On church and state — and their separation


Guest Columnist
By Father Leonard Peterson


“Podium” sounds like a medicine for foot disease, or some kind of psychological malady, or maybe a small town in Tennessee with a little-used zip code. But when it means a piece of furniture used by speakers, and then one decorated with the seal of the president of the United States, you have specified it significantly beyond its mere sound.

Whoever stands behind the presidential podium next January to take the oath of office will definitely have lived through the longest presidential campaign in memory. I frankly hope we don’t see the next campaign race start two years out from 2012. What a surprise I had to learn that the whole election process that put former Prime Minister Tony Blair in office for his second term in June 2001 lasted only four weeks. That looks like one very good idea. Time and money would be saved. The need to spin the multiple “misspeakings” (read “lies” or “convenient amnesia”) we have observed in the current campaign would be eliminated.

Of course, there would also be an absence of fun for political junkies. Perhaps a month would be too short for politics here “across the pond” after all.

What has been percolating in my mind, however, is a strange omission in the current campaign. It comes in the aftermath of our learning about the vitriolic content of Sen. Barack Obama’s former pastor’s sermons (read “diatribes”).

How is it that such blatant political talk can take place in a house of worship with no consequences from the IRS? Or from the champions of the separation of church and state?

Furthermore, I wonder how can there be quadrennial endorsements for one candidate or another from certain pulpits with apparently no outcry about the tax-exempt status of such churches? How can candidates sometimes speak directly from those pulpits and nobody minds?
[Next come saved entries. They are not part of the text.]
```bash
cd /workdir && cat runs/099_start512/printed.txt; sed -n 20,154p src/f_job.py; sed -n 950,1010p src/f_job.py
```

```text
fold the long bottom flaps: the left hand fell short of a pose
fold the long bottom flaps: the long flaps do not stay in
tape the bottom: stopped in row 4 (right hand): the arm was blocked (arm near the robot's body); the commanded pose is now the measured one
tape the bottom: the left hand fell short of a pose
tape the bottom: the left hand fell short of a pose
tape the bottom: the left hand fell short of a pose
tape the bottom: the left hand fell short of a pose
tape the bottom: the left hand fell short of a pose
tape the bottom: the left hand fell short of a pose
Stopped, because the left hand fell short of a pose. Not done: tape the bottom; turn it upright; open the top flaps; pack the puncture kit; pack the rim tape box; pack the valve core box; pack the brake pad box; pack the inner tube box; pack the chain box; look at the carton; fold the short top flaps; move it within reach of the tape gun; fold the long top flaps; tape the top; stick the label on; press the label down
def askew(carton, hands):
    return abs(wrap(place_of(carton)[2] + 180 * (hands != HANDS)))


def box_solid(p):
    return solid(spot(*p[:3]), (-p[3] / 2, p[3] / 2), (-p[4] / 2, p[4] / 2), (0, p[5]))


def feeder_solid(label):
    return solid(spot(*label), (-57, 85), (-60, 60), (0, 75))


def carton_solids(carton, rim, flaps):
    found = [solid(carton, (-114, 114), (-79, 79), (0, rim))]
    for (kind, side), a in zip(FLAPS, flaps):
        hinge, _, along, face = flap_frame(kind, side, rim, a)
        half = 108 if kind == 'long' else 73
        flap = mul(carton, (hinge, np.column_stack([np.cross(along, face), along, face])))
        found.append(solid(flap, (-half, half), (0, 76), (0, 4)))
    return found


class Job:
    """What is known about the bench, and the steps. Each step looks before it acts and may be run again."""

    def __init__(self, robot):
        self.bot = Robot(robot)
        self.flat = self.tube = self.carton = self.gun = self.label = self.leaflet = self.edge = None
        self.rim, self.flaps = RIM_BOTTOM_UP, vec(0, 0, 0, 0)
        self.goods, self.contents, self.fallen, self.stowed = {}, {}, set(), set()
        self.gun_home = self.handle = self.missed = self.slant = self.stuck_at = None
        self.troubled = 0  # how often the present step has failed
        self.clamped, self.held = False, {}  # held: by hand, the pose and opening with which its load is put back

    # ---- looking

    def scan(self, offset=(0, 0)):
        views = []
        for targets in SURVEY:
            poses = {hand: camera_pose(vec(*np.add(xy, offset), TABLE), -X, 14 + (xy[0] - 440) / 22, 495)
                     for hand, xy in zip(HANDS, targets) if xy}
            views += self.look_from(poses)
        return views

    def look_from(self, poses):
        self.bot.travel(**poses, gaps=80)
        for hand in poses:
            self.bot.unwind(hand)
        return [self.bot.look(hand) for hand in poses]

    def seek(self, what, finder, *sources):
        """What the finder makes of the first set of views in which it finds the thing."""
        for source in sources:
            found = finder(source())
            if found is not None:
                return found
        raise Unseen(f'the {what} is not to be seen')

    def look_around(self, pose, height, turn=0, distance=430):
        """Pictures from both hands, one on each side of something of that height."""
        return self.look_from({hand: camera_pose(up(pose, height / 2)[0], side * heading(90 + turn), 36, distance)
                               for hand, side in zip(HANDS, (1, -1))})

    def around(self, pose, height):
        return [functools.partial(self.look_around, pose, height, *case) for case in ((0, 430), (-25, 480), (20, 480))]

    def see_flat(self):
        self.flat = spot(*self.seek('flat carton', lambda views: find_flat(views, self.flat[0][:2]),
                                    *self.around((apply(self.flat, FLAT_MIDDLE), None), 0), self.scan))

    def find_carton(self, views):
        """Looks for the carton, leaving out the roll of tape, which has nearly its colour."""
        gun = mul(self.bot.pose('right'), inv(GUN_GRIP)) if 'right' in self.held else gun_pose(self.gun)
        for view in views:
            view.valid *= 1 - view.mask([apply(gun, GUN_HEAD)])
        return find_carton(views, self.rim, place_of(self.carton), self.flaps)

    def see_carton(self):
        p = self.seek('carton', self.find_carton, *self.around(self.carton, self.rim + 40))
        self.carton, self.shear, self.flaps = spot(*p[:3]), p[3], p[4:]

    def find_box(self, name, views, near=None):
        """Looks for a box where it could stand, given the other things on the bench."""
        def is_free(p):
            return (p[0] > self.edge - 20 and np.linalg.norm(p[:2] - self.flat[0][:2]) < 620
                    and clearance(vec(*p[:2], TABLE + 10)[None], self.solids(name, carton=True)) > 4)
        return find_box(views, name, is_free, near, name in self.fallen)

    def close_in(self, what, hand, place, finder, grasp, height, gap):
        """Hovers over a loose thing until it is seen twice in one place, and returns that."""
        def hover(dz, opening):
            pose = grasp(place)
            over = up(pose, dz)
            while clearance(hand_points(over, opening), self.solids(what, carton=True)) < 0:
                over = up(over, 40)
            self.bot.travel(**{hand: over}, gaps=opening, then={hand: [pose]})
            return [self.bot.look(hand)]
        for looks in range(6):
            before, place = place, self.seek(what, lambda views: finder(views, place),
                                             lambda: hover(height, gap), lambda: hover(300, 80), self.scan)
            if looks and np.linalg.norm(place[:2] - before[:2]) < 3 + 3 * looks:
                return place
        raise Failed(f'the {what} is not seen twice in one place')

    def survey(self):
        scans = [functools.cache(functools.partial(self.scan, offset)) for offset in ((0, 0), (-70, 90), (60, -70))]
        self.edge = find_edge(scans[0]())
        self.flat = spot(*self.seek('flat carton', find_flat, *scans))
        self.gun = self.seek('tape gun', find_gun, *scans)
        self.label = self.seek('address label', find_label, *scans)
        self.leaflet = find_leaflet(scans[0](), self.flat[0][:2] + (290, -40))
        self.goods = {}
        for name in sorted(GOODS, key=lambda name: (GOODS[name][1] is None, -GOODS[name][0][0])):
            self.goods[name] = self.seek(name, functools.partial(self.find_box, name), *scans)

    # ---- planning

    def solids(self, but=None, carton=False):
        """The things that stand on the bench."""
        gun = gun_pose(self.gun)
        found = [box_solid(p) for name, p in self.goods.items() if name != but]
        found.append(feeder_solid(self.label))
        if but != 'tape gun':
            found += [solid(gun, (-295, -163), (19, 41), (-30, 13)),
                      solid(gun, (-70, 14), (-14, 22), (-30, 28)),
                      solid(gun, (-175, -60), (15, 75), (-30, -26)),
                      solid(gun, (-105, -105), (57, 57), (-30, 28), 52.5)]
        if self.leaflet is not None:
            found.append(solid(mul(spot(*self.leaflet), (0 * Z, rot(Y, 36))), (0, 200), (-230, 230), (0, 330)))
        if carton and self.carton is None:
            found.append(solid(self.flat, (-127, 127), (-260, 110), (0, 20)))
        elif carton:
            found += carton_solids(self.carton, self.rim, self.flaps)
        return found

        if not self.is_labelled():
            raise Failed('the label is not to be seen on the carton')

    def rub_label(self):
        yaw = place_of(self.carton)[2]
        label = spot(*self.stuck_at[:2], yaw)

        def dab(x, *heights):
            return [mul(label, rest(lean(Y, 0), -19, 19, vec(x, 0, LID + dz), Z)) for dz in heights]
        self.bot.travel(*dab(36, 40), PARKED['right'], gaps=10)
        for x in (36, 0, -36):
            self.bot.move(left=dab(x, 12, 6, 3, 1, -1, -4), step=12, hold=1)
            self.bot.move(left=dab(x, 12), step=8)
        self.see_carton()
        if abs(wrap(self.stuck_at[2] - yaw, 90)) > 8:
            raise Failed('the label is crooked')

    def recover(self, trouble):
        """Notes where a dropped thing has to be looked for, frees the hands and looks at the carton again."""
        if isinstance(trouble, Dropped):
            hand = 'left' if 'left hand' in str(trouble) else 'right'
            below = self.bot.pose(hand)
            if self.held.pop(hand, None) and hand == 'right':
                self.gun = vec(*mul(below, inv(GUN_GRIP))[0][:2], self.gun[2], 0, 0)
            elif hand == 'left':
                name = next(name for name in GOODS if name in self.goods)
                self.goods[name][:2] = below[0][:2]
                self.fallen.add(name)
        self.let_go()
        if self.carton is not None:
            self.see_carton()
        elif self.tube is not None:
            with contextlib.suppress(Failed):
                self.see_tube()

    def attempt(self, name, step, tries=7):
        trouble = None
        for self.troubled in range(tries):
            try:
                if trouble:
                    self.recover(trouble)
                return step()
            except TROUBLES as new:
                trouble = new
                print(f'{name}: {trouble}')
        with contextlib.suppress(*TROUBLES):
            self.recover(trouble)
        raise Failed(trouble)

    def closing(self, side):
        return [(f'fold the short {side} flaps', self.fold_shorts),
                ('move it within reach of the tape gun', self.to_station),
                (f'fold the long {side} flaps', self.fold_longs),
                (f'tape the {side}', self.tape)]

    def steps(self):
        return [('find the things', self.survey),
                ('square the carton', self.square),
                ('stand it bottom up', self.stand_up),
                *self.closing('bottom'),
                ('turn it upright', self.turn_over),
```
We have all seen the video clips of candidates touting their worthiness for office from non-Catholic pulpits. Pundits and other opinion-makers apparently don’t notice any problem, or they choose to be uncharacteristically quiet. It’s as if church and state are not only “engaged,” so to speak, but actually “married,” at least for a Sunday morning. Nobody protests the arrangement.

By contrast, we Catholic pastors are forbidden to endorse anybody from the pulpit. Nor can we lend our facilities to a political campaigner. I, for one, would not be remotely interested in wasting my seven-to-10 minutes of homily time extolling a candidate for political office. If I ever did, the telephone would likely ring off the hook, and the e-mails would come flying in by the ton. I remember being harangued at the back of church (often a challenging place for priests to be on any given Sunday) just because I made a generic reference in my homily to the evils of war. Being “politically correct” is one translation of “PC.” “Pastorally challenged” is another.

Mind you, I am not blaming our bishops for their restrictions. They follow their lights, and in a society that is all but hostile to organized religion, in particular ours, I understand where they are coming from. Intelligent voters with informed consciences will know how to vote.

My parents often talked about a certain Father Coughlin who stepped into the political fray and also stepped over the invisible line when he went on radio. He raised a furor in both the secular and church world before being silenced. Who was he? Father Charles Coughlin (d. 1979) was a Canadian-born Roman Catholic priest at Royal Oak, Michigan’s national Shrine of the Little Flower Church. He was one of the first political leaders to use the radio to reach a mass audience, as more than 40 million tuned to his weekly broadcasts during the 1930s.

The radio program included commentary about Jews that was widely regarded as anti-Semitic, as well as rationalizations of some of the policies of Adolf Hitler and Benito Mussolini. His was a kind of “talk show” without phone calls. His chief topics were political and economic rather than religious. But as far as I know, his radio rhetoric never emanated from a pulpit amidst a Mass or other religious service. I admire from afar his priestly obedience to his bishop.

Granted these are different days and changed times.

But the whole matter of outright political messages allowed to flow unchecked from some tax-exempt pulpits and not others remains one of life’s persistent questions. I wonder what the answer is, and who has it?

I cannot be swayed from the view that somewhere in the mix is a certain “odium” directed our way. I note that rarely used word is just one letter shy of the word with which I began.

Father Peterson is pastor of St. Maria Goretti Parish in Hatfield.